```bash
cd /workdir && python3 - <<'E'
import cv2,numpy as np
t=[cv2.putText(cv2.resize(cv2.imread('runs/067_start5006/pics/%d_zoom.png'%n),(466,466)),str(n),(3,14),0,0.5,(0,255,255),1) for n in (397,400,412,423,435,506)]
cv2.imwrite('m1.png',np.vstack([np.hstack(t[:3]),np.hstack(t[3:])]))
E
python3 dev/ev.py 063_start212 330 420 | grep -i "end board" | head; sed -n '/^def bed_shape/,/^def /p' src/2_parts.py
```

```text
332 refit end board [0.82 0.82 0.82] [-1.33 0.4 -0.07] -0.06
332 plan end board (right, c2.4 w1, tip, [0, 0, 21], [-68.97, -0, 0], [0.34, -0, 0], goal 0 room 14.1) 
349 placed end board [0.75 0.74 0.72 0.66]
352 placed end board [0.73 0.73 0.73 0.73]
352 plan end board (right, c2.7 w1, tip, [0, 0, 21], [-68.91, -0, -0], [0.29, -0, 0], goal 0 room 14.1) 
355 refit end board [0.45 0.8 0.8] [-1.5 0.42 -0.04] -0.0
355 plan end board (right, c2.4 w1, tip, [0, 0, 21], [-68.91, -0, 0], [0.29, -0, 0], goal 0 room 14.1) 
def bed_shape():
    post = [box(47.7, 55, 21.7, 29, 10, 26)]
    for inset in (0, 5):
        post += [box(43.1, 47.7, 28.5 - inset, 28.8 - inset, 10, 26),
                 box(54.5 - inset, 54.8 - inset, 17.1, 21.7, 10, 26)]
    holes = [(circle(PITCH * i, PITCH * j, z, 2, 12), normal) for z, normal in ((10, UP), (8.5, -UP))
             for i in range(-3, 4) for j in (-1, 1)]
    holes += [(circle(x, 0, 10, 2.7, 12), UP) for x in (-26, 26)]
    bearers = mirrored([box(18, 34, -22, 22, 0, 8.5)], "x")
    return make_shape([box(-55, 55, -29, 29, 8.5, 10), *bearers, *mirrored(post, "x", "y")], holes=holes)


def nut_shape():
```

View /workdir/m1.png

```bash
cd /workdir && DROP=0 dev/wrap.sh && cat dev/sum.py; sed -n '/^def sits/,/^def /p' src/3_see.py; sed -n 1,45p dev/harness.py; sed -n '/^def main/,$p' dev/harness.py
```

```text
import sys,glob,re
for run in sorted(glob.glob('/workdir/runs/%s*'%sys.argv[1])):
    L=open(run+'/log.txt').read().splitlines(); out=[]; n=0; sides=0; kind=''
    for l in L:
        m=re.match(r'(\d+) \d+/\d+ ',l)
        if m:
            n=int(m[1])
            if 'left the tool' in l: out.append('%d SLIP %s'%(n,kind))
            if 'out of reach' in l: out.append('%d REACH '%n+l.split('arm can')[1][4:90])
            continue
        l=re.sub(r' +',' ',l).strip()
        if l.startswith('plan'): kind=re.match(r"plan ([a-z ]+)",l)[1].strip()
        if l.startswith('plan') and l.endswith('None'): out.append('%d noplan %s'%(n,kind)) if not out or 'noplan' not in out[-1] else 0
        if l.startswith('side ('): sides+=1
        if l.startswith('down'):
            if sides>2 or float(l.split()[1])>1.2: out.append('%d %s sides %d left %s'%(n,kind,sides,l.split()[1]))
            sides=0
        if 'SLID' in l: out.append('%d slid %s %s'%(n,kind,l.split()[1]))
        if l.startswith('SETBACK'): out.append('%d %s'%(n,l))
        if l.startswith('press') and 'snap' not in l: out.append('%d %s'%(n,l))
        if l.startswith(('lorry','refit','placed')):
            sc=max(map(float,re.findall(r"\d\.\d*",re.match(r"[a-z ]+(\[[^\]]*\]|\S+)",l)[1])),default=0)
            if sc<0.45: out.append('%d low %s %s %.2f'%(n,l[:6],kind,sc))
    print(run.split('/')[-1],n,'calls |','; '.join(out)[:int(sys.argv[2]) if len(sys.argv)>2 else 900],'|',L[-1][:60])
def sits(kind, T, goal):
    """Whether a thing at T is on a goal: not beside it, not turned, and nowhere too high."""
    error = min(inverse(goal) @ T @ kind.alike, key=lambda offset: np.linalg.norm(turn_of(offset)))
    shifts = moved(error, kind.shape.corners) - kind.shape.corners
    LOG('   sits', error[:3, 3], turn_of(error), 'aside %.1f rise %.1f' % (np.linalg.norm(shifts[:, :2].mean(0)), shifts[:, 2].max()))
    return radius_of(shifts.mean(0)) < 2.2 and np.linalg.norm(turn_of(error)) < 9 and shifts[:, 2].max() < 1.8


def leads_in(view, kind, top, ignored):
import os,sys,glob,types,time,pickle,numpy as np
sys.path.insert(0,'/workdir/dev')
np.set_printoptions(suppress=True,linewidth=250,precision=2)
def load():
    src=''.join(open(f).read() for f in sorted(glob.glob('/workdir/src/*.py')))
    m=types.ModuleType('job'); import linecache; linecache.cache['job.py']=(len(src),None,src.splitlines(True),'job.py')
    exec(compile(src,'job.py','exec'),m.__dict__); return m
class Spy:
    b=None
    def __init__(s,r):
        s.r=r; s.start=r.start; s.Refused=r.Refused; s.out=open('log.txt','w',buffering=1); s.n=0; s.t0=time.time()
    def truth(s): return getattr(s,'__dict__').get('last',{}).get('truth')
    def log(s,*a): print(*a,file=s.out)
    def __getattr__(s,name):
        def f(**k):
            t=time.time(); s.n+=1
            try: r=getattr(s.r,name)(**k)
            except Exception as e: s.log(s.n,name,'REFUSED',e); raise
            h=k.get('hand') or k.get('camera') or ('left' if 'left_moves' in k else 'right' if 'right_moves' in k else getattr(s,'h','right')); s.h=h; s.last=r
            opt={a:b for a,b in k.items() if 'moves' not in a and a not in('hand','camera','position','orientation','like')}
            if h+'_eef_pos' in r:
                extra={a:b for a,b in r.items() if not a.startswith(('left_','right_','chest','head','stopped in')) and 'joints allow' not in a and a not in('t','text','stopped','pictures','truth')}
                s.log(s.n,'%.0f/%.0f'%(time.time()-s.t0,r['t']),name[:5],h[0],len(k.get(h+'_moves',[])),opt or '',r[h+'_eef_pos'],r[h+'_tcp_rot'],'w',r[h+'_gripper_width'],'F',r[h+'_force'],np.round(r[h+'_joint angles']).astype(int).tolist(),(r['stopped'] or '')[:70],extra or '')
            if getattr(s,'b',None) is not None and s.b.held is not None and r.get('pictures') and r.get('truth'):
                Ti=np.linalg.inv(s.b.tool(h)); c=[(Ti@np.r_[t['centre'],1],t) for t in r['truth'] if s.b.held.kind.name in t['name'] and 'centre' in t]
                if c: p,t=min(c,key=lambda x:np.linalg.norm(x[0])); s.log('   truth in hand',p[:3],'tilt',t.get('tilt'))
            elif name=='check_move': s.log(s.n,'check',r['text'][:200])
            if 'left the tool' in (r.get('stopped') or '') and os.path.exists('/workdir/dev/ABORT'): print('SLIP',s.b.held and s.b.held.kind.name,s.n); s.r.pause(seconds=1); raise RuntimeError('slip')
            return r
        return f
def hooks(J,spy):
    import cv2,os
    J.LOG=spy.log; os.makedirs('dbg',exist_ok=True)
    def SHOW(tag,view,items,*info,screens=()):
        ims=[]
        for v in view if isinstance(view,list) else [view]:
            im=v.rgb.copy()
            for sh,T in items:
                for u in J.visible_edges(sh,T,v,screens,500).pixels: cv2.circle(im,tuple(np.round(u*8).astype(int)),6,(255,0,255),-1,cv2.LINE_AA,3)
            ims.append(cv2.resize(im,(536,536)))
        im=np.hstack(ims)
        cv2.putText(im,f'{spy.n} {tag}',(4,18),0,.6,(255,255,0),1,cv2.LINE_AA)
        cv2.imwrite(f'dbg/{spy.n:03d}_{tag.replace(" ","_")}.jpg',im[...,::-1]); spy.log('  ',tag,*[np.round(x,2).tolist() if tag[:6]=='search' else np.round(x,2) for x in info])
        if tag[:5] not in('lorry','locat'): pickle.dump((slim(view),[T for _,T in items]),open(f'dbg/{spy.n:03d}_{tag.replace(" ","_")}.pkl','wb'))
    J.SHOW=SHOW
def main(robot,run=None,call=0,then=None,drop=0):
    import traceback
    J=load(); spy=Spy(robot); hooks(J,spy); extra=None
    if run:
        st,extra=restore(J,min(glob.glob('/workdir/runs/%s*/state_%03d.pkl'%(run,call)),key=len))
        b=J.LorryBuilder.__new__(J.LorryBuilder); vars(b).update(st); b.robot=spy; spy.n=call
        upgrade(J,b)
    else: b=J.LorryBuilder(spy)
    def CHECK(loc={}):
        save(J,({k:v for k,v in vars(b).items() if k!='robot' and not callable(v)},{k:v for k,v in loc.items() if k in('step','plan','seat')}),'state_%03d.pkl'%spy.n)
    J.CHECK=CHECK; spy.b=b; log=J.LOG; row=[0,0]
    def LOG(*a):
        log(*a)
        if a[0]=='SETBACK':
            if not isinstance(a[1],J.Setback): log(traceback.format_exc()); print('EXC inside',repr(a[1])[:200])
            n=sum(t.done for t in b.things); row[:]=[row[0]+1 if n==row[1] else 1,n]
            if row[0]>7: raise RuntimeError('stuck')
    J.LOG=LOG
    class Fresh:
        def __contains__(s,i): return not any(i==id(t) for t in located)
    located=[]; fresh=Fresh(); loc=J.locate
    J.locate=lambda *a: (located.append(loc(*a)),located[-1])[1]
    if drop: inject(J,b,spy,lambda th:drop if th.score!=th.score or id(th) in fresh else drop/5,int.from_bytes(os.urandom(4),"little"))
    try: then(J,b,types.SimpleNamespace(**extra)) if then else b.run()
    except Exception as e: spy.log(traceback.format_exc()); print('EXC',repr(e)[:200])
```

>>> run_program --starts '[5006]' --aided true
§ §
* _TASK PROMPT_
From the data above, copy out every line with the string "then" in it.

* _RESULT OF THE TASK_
def main(robot,run=None,call=0,then=None,drop=0):
    try: then(J,b,types.SimpleNamespace(**extra)) if then else b.run()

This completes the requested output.